The end of the parliamentary year couldn’t have come soon enough for the new government, which is unexpectedly ending 2013 beset by problems both of its own making and thrust upon it by outside forces.
The General Motors announcement has provided Labor with the platform for a strong ending to the year, enabling the inexperienced Bill Shorten to hammer the government yesterday over an issue on which Labor still has an edge with voters — managing the economy to provide jobs. It was Shorten’s strongest parliamentary performance to date.
It is now up to Treasurer Joe Hockey to end the year on a stronger note with Tuesday’s Mid Year Economic and Fiscal Outlook. Hockey must get the Coalition on the front foot and begin re-prosecuting the government’s narrative that whatever the problem, it’s all Labor’s fault. It appears that Hockey, who put the case for no longer propping up the car industry in Parliament this week, will have to play the role of economic hard man in this government while his Prime Minister sits on the sidelines.
Abbott appears unsure of himself on economics and, alarmingly, appeared yesterday to urge the Reserve Bank to spend the $9 billion gifted to it by Hockey, to intervene against the Australian dollar.
While much of the blame for the government’s problems rests with external causes, it’s much easier to be knocked off course by external events if you don’t have a clear sense of where you’re going. The impression emerging from this government is that it is led by a Prime Minister pulled in different directions by both the Coalition he leads and his own, often decidedly un-Liberal, economic views.
When Parliament resumes on February 11, Tony Abbott must be more sure of where he wants to take Australia.
Well he can hardly do much worse in 2014. He’s already killed the NBN, permanently damaged our diplomatic relations with Indonesia (Labor is also to blame for that mind you), stuffed up the Gonski reforms, is about to sign away our Internet rights and liberties with the TPP, is about to give foreign businesses the ability to sue our governments (again, thanks to the TPP), has taken money from child and aged care workers, allowed the destruction of the Great Barrier Reef… The list goes on.
Frankly, if he DOES do worse next year, I shudder to think what Australia will look like by the end of it.
“Abbott appears unsure of himself on economics”? What a turn up for the books?
Why is it, that when a Labor government is in power it seems all Right for everything that goes wrong to be sheeted home to them – but when a Coal-ition takes over, suddenly there’s “external forces at play”?
The countenancing of external factors now, are just as irrelevant as they were for Labor, surely?
I’m guessing that’s Abbott’s chickening out of his threat to sit thru Xmas is now dead in the water.
Not that ist was ever likely as good ole Aussie Abbott was doing the patriotic thing and heading off to Europe for his holidays.

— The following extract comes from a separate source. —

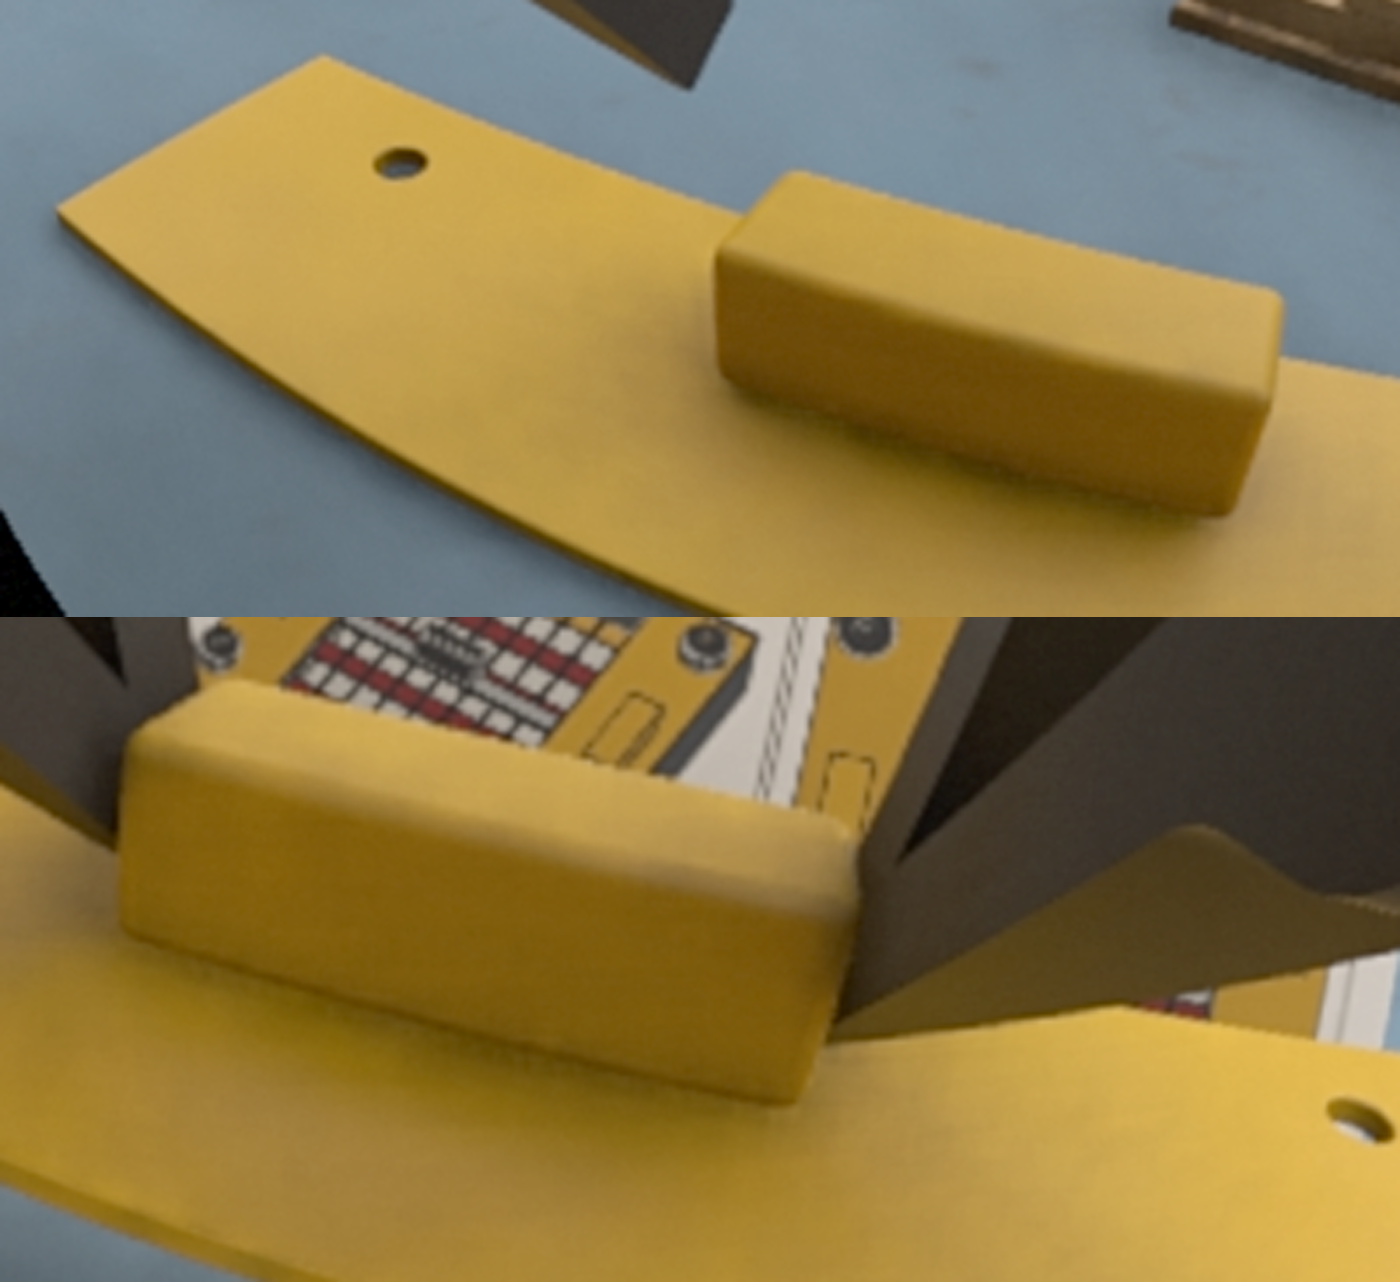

Oh well at least his absence will raise the decency quotient in Australia but what has Europe done wrong to deserve his presence
I mean how bad can you be when you make Hockey look good by comparison
Crikey, calling this government “new” is a misnomer. It is actually a tired and discredited old government, lurching like zombies out of the political grave of John Howard. Except for a couple of yapping young mediocrities whose names slip me at the moment the rest are dusted off old guard for whom the clock stopped in 2007. At least during the Rudd-Gillard period there was, in spite of Labor’s internal turmoil, some semblance of progressive governance. How this country has fallen!